As another example of an ecogovernmentality study of climate change at a non-global, non-national scale, Bulkeley’s 2010 paper examined network governance, vertical and horizontal power structures, political economics, the restructuring of the state, and institutional capacity, all at the urban scale. Bulkeley argued for the importance of nuanced analyses of government at non-national, non-global scales as an important field in climate change governmentality studies.
A survey study from Dallas Elgin, Andrew Pattison and Christopher M. Weible in 2011 examines analytical capacity regarding climate change at the (U.S.) state level, concluding that the neoliberal government there is not as “hollowed out” as they expected but still lacks needed analytical capacity.
Ecogovernmentality-grounded studies in climate change are also emerging in fields outside political economy. For example, Max Boykoff’s work analyzing media coverage of climate change in his 2011 book was grounded in discourses analysis along with his perhaps-better-known content analysis methods. Peter Weingart, Anita Engels and Petra Pansegrau published a study using a similar combination of methods in 2000, but Boykoff’s work was cited in An Inconvenient Truth and has received far more scholarly and public attention. Other media studies scholars have followed Boykoff’s lead incorporating discourses analysis in their work.
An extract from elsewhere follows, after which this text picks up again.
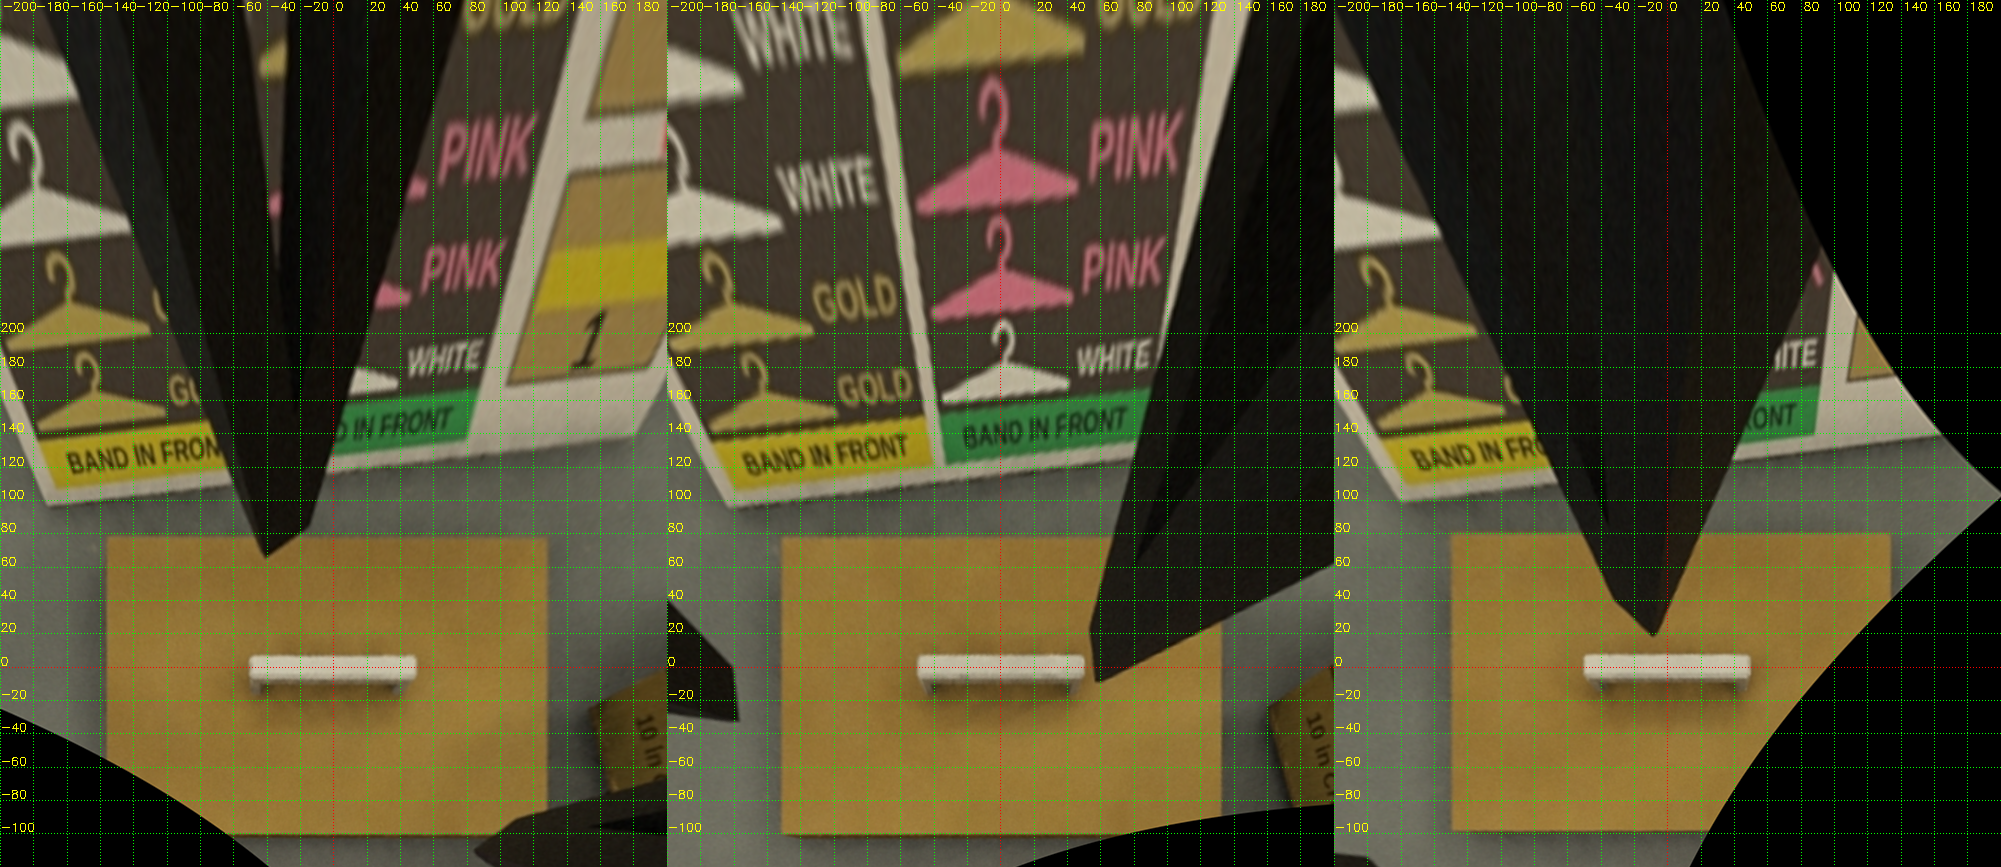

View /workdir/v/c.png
In another communications-related study, David Ockwell, Lorraine Whitmarsh and Saffron O’Neill applied governmentality concepts to a U.K. government marketing campaign aimed at increasing “green” behaviors in citizens. In their analysis of why the campaign was ineffective, they identify regime-based barriers to behavior change, including infrastructure, financial, and structural barriers.
Chris Methmann has published work on global warming as a form of global governmentality in the field of international relations, citing the carbon market as a means of conducting individual conduct from a global scale. He concluded that the Clean Development Mechanism of carbon cr trading has become easily established because it protects “business as usual” – the established order of power.
Robyn Dowling argued for inclusion of ecogovernmentality perspectives regarding identity formation in the field of human geography in her 2008 paper, which addressed a variety of issues, including climate change.